One of the most difficult elements of Lyme disease is the diagnosis. This goes for both patients and doctors alike. Neither subgroup is very well educated on the subject of Lyme in general, and although visibility has been increasing around the disorder in recent years, misdiagnosis rates are still staggeringly high. The problem is twofold. The first, most obvious issue is that Lyme disease resides in a unique medical grey area; the acute form is an accepted disorder, while the chronic form is considered illegitimate by many medical professionals. Compounding this is the fact that chronic Lyme symptoms are generalised, and often mimic the symptoms of other chronic disorders. This all means far too many patients slip through the diagnostic cracks. But is help on the horizon? Is there a new 15-minute Lyme diagnostic test in the pipeline?
How Is Lyme Disease Diagnosed?
Before we explore this potential new avenue of Lyme treatment, let’s take a look at the traditional way to test for Lyme. It’s a two-tier process (also known as the STT): first an ELISpot, a kind of blood test used to test for many varied forms of illness, then a Western blot test, a complex allay used to detect proteins. When it comes to Lyme, this method specifically tests for the antigens of the Borrelia burgdorferi bacteria, the Lyme-causative agent spread by ticks to their hosts.
So what is the best test to diagnose Lyme disease? Is it the STT process? Well, unfortunately, this test all too often produces a false negative, as chronic Lyme patients suffer equally from inflammation symptoms caused by a faulty immune response, sometimes to the degree that there is very little trace of the initial infection left in their bodies. Therefore, the ELISpot as it’s traditionally used is not a reliable test for Lyme – or at least not reliable enough considering the hundreds of thousands of patients who contract Lyme every year. But a blood test does provide the foundations for newer, more consistent testing.

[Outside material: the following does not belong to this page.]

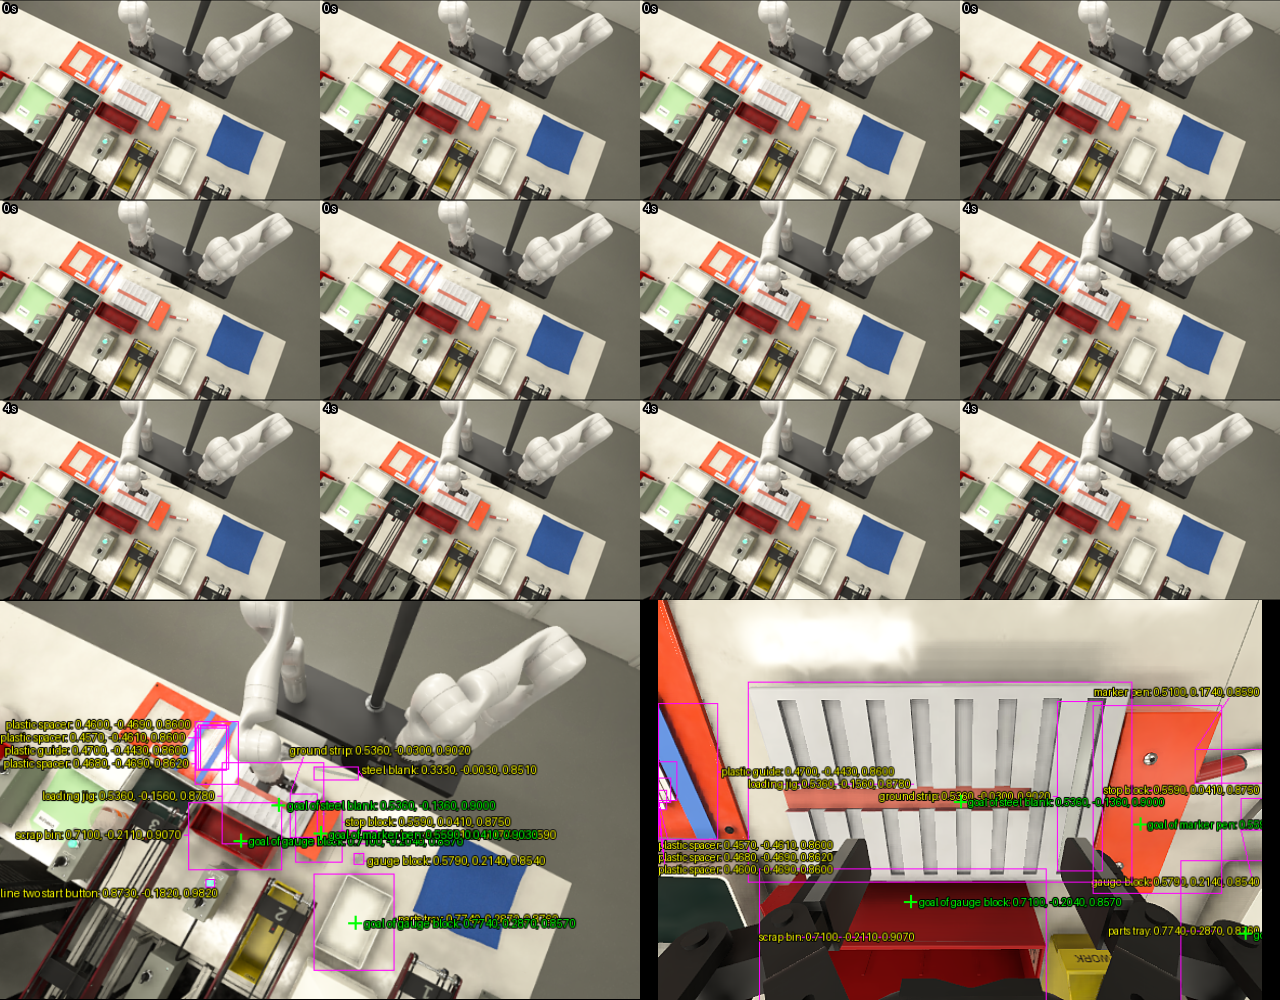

A New 15-Minute Lyme Diagnostic Test?
The ELISA and Western Blot method requires experienced professionals and several hours in laboratory time to bring to completion. Now, a team led by Sam Sia, professor of biomedical engineering at Columbia Engineering, has come up with a new, rapid form of testing which may dramatically shorten this waiting period. The result of their work is a microfluidic test that can diagnose Lyme to the same degree as the STT, but in a much shorter timespan: fifteen minutes. The team’s hope is that the simple test will be able to be utilised within a doctor’s office, without the need of a laboratory.
Sia’s team worked closely with Maria Gomes-Solecki, from Immuno Technologies, to find a specific sequence of three proteins that could identify antibodies unique to the Borrelia burgdorferi bacteria. Another company, OPKO Health, provided the microfluidic cassettes. During the testing stages, 142 samples were utilised, including those from healthy people from endemic Lyme areas, confirmed early Lyme patients, and those with Lyme arthritis (i.e. late stage chronic patients).
How Accurate Is The Test for Lyme Disease?
As mentioned above, the standard test for Lyme disease is notoriously unreliable. The multiplexed set of biomarkers was found to be more sensitive than standard Lyme disease tests, while also scoring high in specificity. The test was found to be particularly adept at picking up acute Lyme, possibly due to the fact it could detect antibodies that were in high supply during the first weeks after the initial tick bite. While this new test will undoubtedly need further honing and testing, it’s an encouraging development for Lyme patients and doctors alike.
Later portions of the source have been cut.